年少人口割合の低下は、将来的な労働力人口の減少につながり、社会保障制度の持続可能性に課題をもたらします。特に割合の低い地域では、高齢者を支える現役世代の負担が増大する傾向にあります。

例えば、北海道(10.1%)では、年少人口割合の低さが将来の労働力人口の減少を招き、社会保障制度の維持が困難になる可能性があります。一方、佐賀県(12.9%)では、相対的に将来の担い手が多いため、社会保障制度の持続可能性という点では有利な状況にあります。

地域経済への長期的影響

年少人口割合は、将来の消費市場や労働市場の規模を左右する要素です。割合の低い地域では、長期的に地域経済の縮小が懸念される一方、割合の高い地域では相対的に将来の経済活力が期待できます。

例えば、岩手県(10.3%)では、年少人口割合の低さが将来の消費市場の縮小や労働力不足による経済活動の停滞をもたらす可能性があります。一方、熊本県(12.8%)では、相対的に将来の担い手が多いため、地域経済の持続的な発展という点では有利な状況にあります。

統計データの基本情報と分析

統計的特徴の分析

2023年度の都道府県別年少人口割合データを統計的に分析すると、以下のような特徴が見られます:

  1. 平均値と中央値の比較:平均値は約11.6%、中央値は約11.4%とほぼ同じ値を示しています。これは、沖縄県を除けば、データの分布がほぼ対称的であることを示しています。

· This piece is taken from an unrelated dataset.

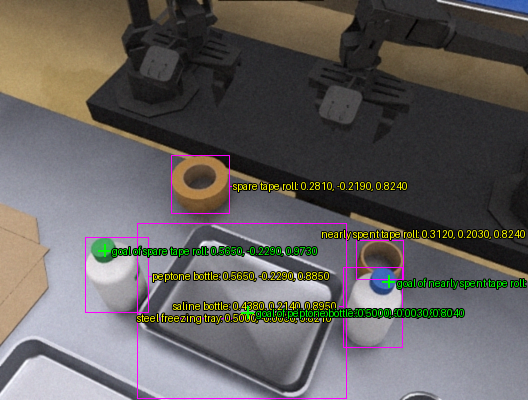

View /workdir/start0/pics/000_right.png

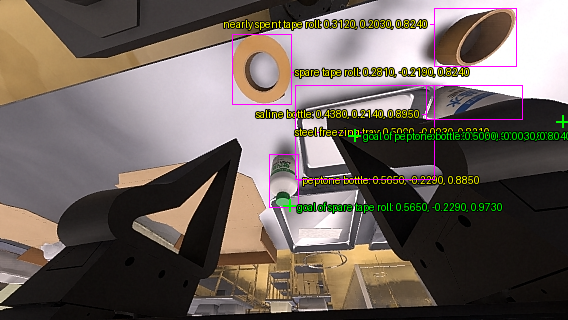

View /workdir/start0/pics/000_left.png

  2. 分布の歪み:沖縄県(16.1%)が他の都道府県と比べて特に高い値を示していますが、それを除けば、データの分布は比較的対称的です。2位の滋賀県(13.0%)との差も3.1ポイントと大きく、沖縄県の突出ぶりが際立っています。

  3. 外れ値の特定:沖縄県(16.1%)は、2位の滋賀県(13.0%)と比べても3.1ポイントも高く、統計的に見ると上側の外れ値と考えられます。一方、下位の秋田県(9.1%)も他県と比べてやや低い値を示しており、下側の外れ値と見なせる可能性があります。

  4. 四分位範囲による分布の特徴:第1四分位数(Q1)は約10.8%、第3四分位数(Q3)は約12.0%で、四分位範囲(IQR)は約1.2ポイントです。これは、中央の50%の都道府県の年少人口割合が10.8%から12.0%の間に収まっていることを示しています。

  5. 標準偏差によるばらつき:標準偏差は約1.2ポイントで、多くの都道府県が平均値から±1.2ポイントの範囲内に分布していることを示しています。変動係数(標準偏差÷平均値)は約10.3%となり、相対的なばらつきは小さいと言えます。ただし、最高値と最低値の差は7.0ポイント(16.1%−9.1%)に達し、地域間の格差が存在することを示しています。

まとめ

2023年度の都道府県別年少人口割合ランキングでは、沖縄県が16.1%で1位、秋田県が9.1%で47位となりました。上位には九州地方の県が多く、下位には東北地方の県が多く見られました。意外にも中国地方の県々が健闘しており、滋賀県が近畿地方で突出した値を示しています。

年少人口割合の地域差は、出生率の違い、若年層の移動パターン、地域の産業構造、子育て環境の充実度など様々な要因によって生じており、この差は地域の持続可能性、教育環境、社会保障制度、地域経済など多方面に影響を与えています。

統計分析からは、沖縄県が突出して高い値を示す一方、多くの都道府県は比較的狭い範囲に分布していることがわかります。しかし、最高値と最低値の差は7.0ポイントに達し、地域間の格差が存在することが確認できます。

少子化が進む日本において、年少人口割合の維持・向上は全国共通の課題ですが、その対応策は地域の特性に応じて異なるアプローチが必要です。出生率の向上策、子育て支援の充実、若い世代の定住促進など、地域の実情に合わせた取り組みが求められています。